This book is addressed to Alter – a humanoid robot designed by Kohei Ogawa, Itsuki Doi, Takashi Ikegami, and Hiroshi Ishiguro. Alter has a human-like face and hands, but a bare, metallic, skeletal body. It has an underlying algorithm that mimics the logic of neural circuits of living things, so that its actions and expressions are spontaneous, in real time. It explores what it means to be ‘life-like’ and asks the question ‘What is life?’. When reading these poems, we can also think of ‘alter’ as in alter ego; alternative; and to change in character or composition, typically in a comparatively small but significant way.
In this charged and electric experimental book, Jiaqiao Liu imagines a surreal world where robots have gained souls, a red-eyed rabbit looks out for them, hummingbirds fly, peaches smell sweet and bruise, ancestors send signs, and ancient Chinese mythologies come to life. It feels futuristic but nostalgic too, the chrome of tech brushing against the clouds of passed time. This is a world that holds all life dearly: ‘…whether stranded here – – or in the old world – – or adrift in the sky – – everything that has a soul – – wants to live’. It also sees the plurality of potentials. Liu uses many different poetic forms, one a messy version of the difficult-to-pull-off contrapuntal form, where two poems are placed side by side and can be read discretely, or merged with the lines of the other. This seems to speak deliberately to a duality of genders and plurality of identities (Liu is nonbinary). They also – in at least one instance – write several versions of the same poem, each one emitting a different tone. They are like software upgrades. Liu writes in a way that allows for multiple readings, which adds a clever and poignant layer to the question of what it means to be alive and to matter. What makes a human in this cyber age?

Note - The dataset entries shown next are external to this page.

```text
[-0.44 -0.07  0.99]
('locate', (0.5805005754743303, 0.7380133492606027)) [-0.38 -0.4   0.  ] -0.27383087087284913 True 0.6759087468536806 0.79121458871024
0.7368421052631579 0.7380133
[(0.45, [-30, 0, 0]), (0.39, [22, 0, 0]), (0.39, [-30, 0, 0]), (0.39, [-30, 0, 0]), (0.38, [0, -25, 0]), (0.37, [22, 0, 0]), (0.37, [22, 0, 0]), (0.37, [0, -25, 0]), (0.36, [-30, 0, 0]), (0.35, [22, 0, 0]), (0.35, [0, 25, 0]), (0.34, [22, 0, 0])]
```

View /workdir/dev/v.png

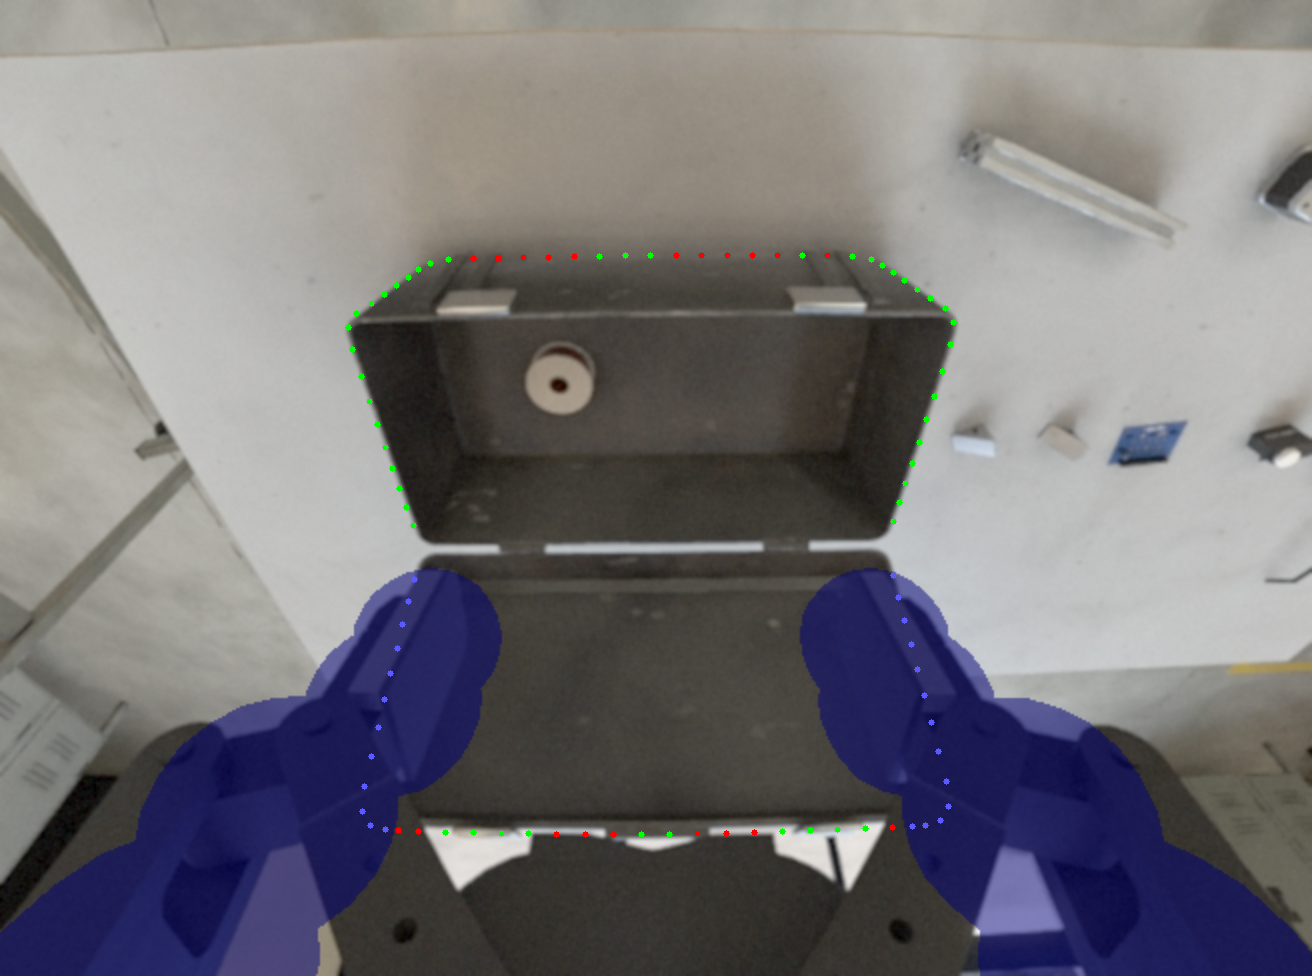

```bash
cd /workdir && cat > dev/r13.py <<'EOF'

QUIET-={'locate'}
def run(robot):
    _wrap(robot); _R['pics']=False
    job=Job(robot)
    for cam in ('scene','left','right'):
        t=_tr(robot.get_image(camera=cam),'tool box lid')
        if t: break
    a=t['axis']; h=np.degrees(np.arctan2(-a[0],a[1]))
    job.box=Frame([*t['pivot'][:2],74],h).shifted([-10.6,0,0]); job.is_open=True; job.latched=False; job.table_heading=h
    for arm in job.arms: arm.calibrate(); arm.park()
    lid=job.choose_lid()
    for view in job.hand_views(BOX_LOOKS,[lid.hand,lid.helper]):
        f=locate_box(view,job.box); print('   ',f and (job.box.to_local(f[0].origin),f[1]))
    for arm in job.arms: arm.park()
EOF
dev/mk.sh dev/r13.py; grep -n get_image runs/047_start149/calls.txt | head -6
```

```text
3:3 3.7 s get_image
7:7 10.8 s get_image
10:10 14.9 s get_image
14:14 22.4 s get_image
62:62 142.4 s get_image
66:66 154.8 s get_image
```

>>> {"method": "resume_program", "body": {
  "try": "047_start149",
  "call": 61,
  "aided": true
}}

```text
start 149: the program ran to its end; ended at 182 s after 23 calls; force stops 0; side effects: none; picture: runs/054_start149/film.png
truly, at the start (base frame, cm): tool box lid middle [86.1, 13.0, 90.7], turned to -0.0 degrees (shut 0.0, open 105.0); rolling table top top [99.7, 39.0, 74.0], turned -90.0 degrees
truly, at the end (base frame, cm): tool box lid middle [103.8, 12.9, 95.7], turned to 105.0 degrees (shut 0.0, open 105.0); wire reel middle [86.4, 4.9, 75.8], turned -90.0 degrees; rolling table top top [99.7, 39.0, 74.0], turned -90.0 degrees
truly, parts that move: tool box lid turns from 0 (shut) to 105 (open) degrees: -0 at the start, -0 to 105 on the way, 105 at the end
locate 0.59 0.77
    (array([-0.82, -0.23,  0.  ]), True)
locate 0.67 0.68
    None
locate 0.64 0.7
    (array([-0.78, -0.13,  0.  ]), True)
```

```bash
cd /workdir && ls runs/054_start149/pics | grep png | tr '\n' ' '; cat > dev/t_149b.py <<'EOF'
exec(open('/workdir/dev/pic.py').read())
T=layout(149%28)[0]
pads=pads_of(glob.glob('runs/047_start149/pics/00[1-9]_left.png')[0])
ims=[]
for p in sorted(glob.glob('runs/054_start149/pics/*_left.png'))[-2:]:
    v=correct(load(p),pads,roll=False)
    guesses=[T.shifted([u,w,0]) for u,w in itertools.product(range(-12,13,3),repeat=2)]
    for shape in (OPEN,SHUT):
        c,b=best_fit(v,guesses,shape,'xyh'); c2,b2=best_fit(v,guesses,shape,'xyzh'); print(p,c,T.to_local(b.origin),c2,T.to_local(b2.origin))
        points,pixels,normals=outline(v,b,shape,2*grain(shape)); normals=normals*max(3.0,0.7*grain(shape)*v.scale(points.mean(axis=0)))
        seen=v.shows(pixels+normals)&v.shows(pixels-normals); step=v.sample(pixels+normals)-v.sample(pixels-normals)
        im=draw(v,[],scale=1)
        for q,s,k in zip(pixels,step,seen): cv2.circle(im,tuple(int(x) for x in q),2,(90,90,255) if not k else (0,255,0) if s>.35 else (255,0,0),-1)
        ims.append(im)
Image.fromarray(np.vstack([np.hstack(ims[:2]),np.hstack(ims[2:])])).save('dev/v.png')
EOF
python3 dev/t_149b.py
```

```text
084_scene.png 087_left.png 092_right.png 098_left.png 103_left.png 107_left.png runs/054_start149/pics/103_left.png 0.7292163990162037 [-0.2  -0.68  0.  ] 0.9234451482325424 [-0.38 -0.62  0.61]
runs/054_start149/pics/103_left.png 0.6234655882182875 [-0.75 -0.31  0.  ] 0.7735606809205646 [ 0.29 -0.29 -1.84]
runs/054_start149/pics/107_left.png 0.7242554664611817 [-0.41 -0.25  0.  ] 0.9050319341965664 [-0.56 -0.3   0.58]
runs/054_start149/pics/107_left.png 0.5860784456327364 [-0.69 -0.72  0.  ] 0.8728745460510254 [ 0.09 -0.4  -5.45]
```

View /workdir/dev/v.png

What is a soul, what is a poem?
There are echoes here of Neo-Seoul in Cloud Atlas, where an enslaved robot gains consciousness and seeks freedom. (According to John Ayto in Word Origins, the word ‘robot’ comes from the Czech ‘robota’ meaning ‘forced labour, drudgery’, a word related to German ‘arbeit’ meaning ‘work’. It was used by the Czech dramatist Karel Capek in his play R.U.R. (Rossum’s Universal Robots) 1920 for ‘mechanical people constructed to do menial tasks’.) Dear Alter also evokes The Matrix – the iconic science-fiction movie written by two transgender sisters, who wrote it as a metaphor for being trans. Lilly Wachowski has talked about the way they ‘were existing in a space where the words didn’t exist, so we were always living in a world of imagination’. Liu writes: ‘…beyond a word is an essence of a thing. / for years, I had many words / none for the essence of what I am. / I could only get to it through a dream.
One important thread in the book is the issue of loneliness. Liu draws on real-life accounts of robots in care homes, whose purpose is to provide conversation and company for the elderly. Does the fact that they are robots performing mimicry make them any less? If they are making real people feel real emotions, if they are offering something warm and soft – human? The word ‘soul’ comes from the ancient notion of the soul as something fleeting or mercurial. Liu makes us wonder if machines can grow souls, and the makeup of a brain. Bodies, too, are a recurring image – the flesh alongside the silicone.
Dear Alter is highly imaginative, topical and messy. The cover is a cosmic explosion of colours and lights and the book itself feels like silicone. It’s comic and moving, and also a book of incredibly beautiful, simple lines:
I can’t
stop my mind’s chittering, it skips
and fizzes like a once-gutted cassette. I was
so young, delighting
in wanton creation – back then,
I could, for instance
step on a hose without picturing a windpipe.
Liu addresses memories, the work the living must put in, the weight of feelings. The first poem prepares the reader:
some forms of flux are considered finished states
or, at least, metastable. dissociation
of the atomised self. swapping parts
down at the body shop, hip-mod out
triple-joints in. black box dusted off
trimmed chrome. slap on a name
and call it a day. repeat
per auto-update, cycle,
or till the great Wheel runs dry.
at the end of the world
the oldest soul got put in a baby
and baby got given a box
full of gender, and, y’know, children
are scientists, and you can never say
you are allowed one toy and one toy only
to a soul that recalls every gender it’s ever gnawed…
Some of these poems have been generated using ‘Verse by Verse’, an experiment in human-AI collaboration for writing poetry, trained on American poets. This speaks to the current hot discourse around the ethics of AI, its impact on the world, and its role – if any – in art. If the purpose of poetry is to express human experiences, how far can mimicry take us?
Liu’s generation was born in a world of microplastics and online shopping. Gone are the days of pen on paper – instead there is Google Docs, and the collaboration of global networks – each mind, each soul a little line in a shared online document. Gone are the days where poetry was reserved for writing about nature and the sublime – now technology is as much a part of our environment – as important, even – as mountains. Liu sees the beauty in this new world and is more interested in exploring questions than delivering answers.